図38において、近位内側リンク108の第1のリンク部分108aおよび第2のリンク部分108bは、クレビスピン140を中間外側リンク102のクレビスジョイント142内に配置するように位置決めされる。第1のリンク部分108aおよび第2のリンク部分108bは、各部分のギア歯148が互いに噛み合って、その部分を
図39に示す構造に整列させるように、斜めに挿入される。ギア歯148は、ピンまたは他の留め具の必要性を排除する組み立て補助具であり、組み立ての他に運動のためには使用されない。しかし、いくつかの実施形態では、留め具がギア歯の代わりに使用されることができる。リンク部分108a、108bが完全な内側近位リンク108に組み立てられた後、近位外側リンク100が残りの露出したクレビスピン140の上に組み立てられて
図40に示す構造になる。一実施形態では、
図40に示されるように、近位外側リンク100もまたツーピース構造である。
【0040】
他の変形は本発明の精神の範囲内である。説明した実施形態の様々な態様、実施形態、実装形態または特徴は、別々にまたは任意の組み合わせで使用することができる。遠隔手術ツールの動作に関連する記載された実施形態の様々な態様は、ソフトウェア、ハードウェア、またはハードウェアとソフトウェアの組み合わせによって実施することができる。したがって、本発明は様々な修正形態および代替構成を受け入れる余地があるが、その特定の例示の実施形態は図面に示されており、上で詳細に説明されてきた。しかし、開示された特定の形態に本発明を限定する意図はないが、それどころか、その意図は、添付の特許請求の範囲に定義されるように、本発明の精神および範囲内にあるすべての修正形態、代替構造、および均等物を包含することであることが理解されるべきである。
【0041】
本発明を説明する文脈における(特に以下の特許請求の範囲の文脈における)用語“a”および“an”および“the”および類似の指示対象の使用は、そうでないことが本明細書に示されるか、または文脈により明らかに否定される場合を除き、単数形および複数形の両方を包含すると解釈されるべきである。

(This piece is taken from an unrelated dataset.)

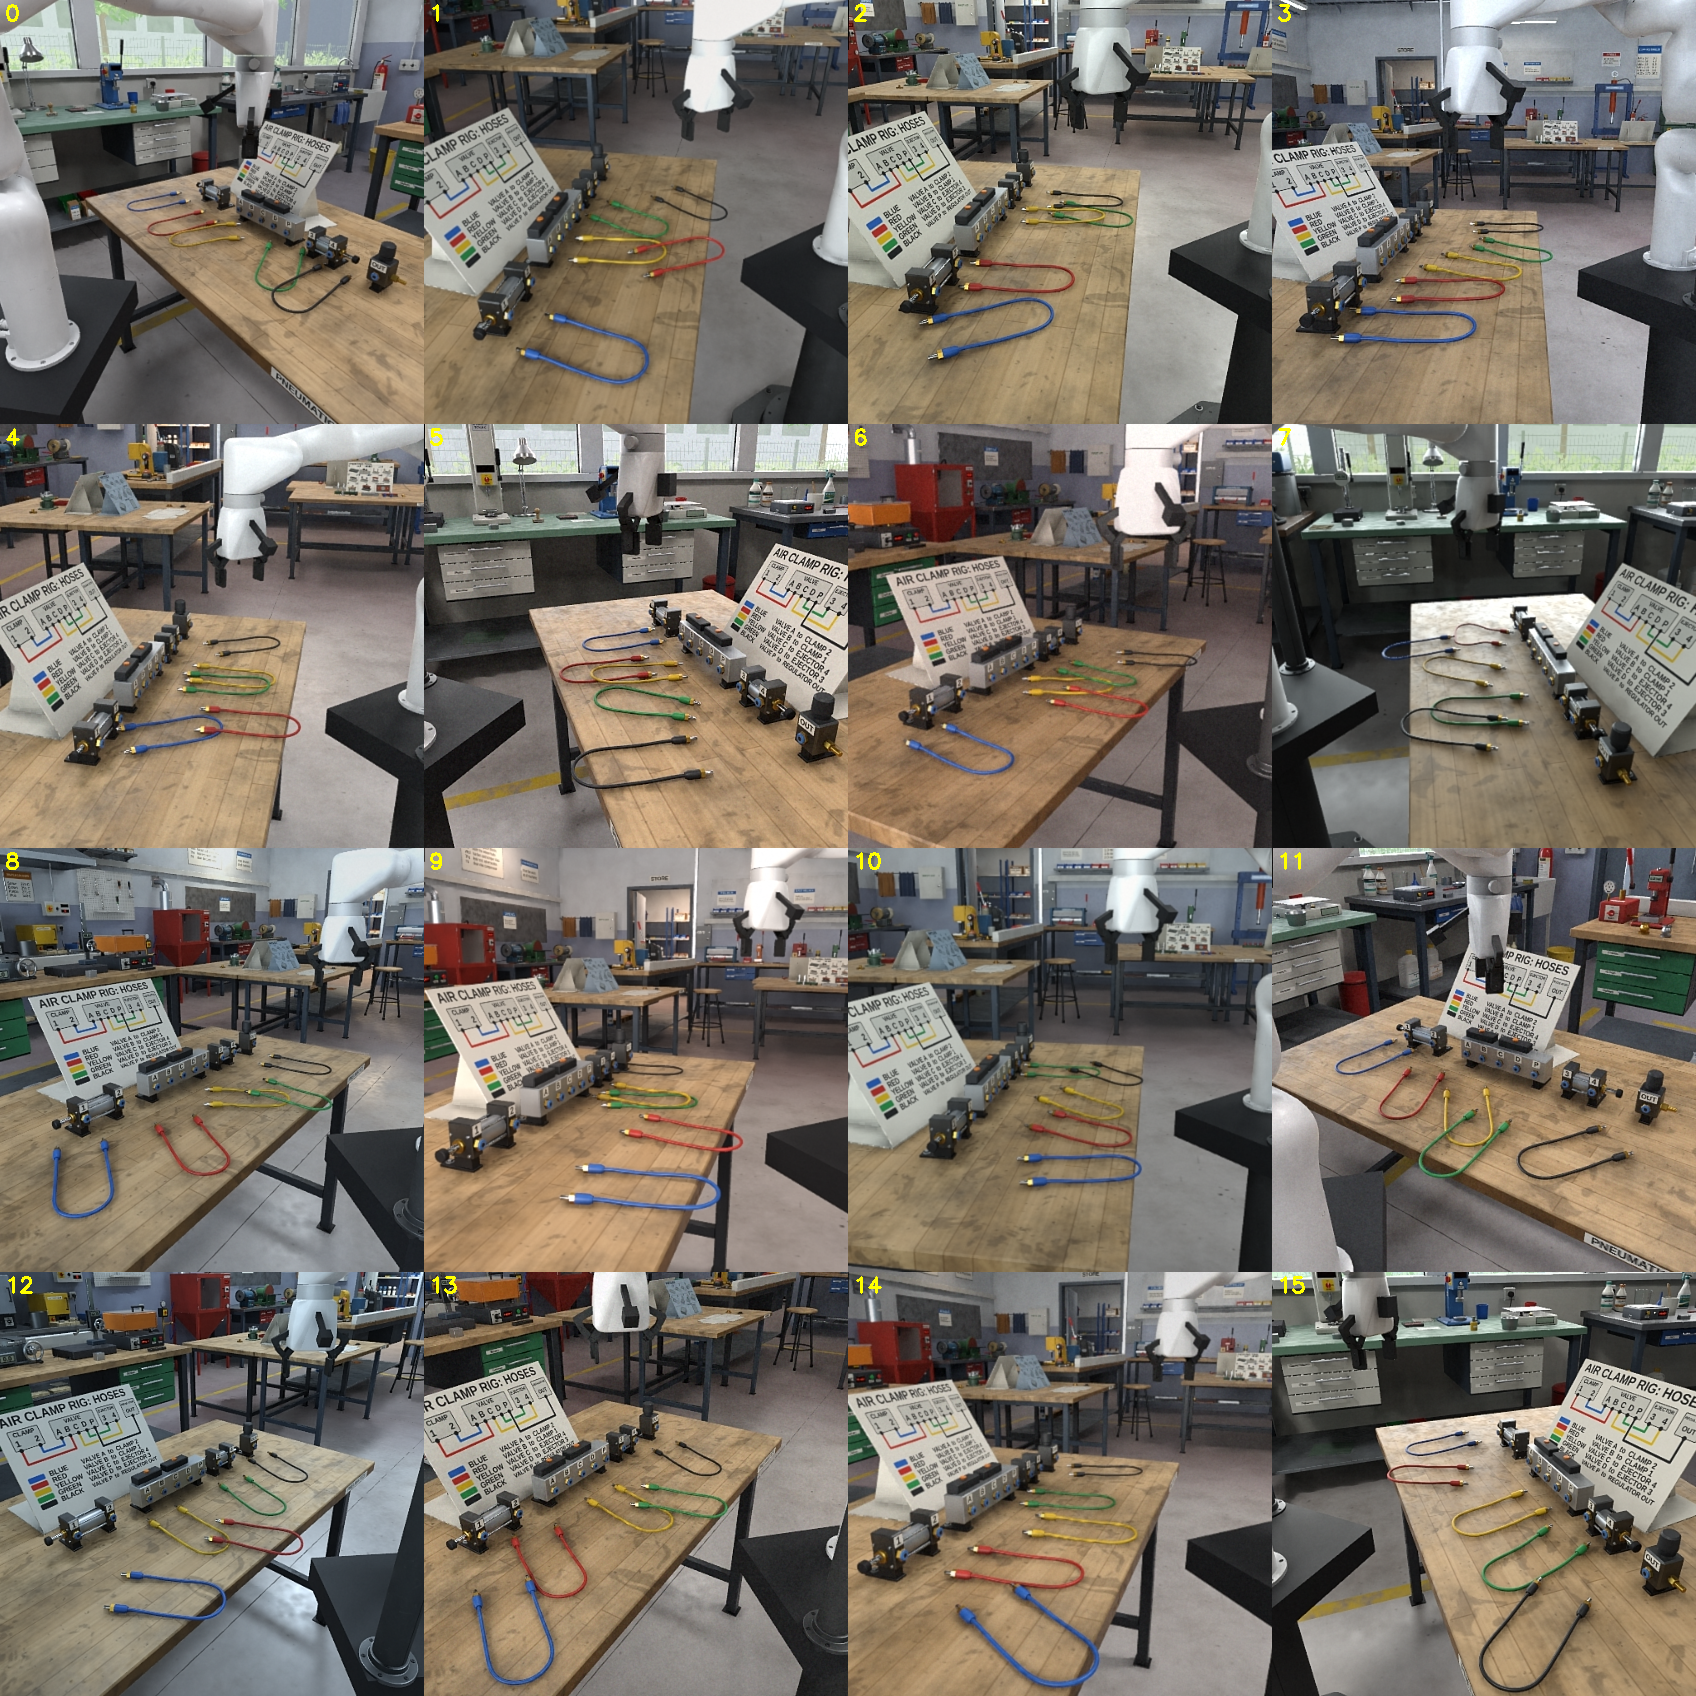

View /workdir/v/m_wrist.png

用語「備える」、「有する」、「含む」、および「含有する」は、特に断りのない限り、オープンエンドの用語(すなわち、「含むが、これに限定されない」を意味する)として解釈されるべきである。「接続された」という用語は、たとえ介在するものがあったとしても、部分的にまたは全体的にその中に含まれる、それに取り付けられる、または一緒に接合されると解釈されるべきである。本明細書における値の範囲の列挙は、本明細書において別段の指定がない限り、単にその範囲内に含まれる各個別の値を個々に指す簡潔な方法として役立つことを意図しており、各個別の値は、あたかも本明細書に個々に記載されているかのように本明細書に組み込まれる。本明細書に記載のすべての方法は、本明細書に別段の指示がない限りまたは文脈によって明らかに矛盾しない限り、任意の適切な順序で実行することができる。本明細書で提供されるありとあらゆる例、または例示的な言語(例えば、「のような」)の使用は、単に本発明の実施形態をよりよく明らかにすることを意図しており、特に請求項に記載されない限り本発明の範囲の限定をもたらさない。本明細書中のいかなる言語も、請求項に記載されていない要素を本発明の実施に必須であると示すと解釈されるべきではない。
【0042】
本発明を実施するために本発明者らが知っている最良の形態を含む、本発明の好ましい実施形態が本明細書に記載されている。これらの好ましい実施形態の変形は、前述の説明を読めば当業者には明らかになるであろう。本発明者らは、当業者がそのような変形を適切に使用することを期待し、そして本発明者らは本明細書に具体的に記載されたものとは別の方法で本発明を実施することを意図する。したがって、本発明は、適用法によって許容されるように、本明細書に添付の特許請求の範囲に列挙されている主題のすべての修正形態および均等物を含む。さらに、そのすべての可能な変形形態における上記の要素の任意の組み合わせは、本明細書中に別段の指示がない限りまたは文脈によって明らかに矛盾しない限り、本発明に包含される。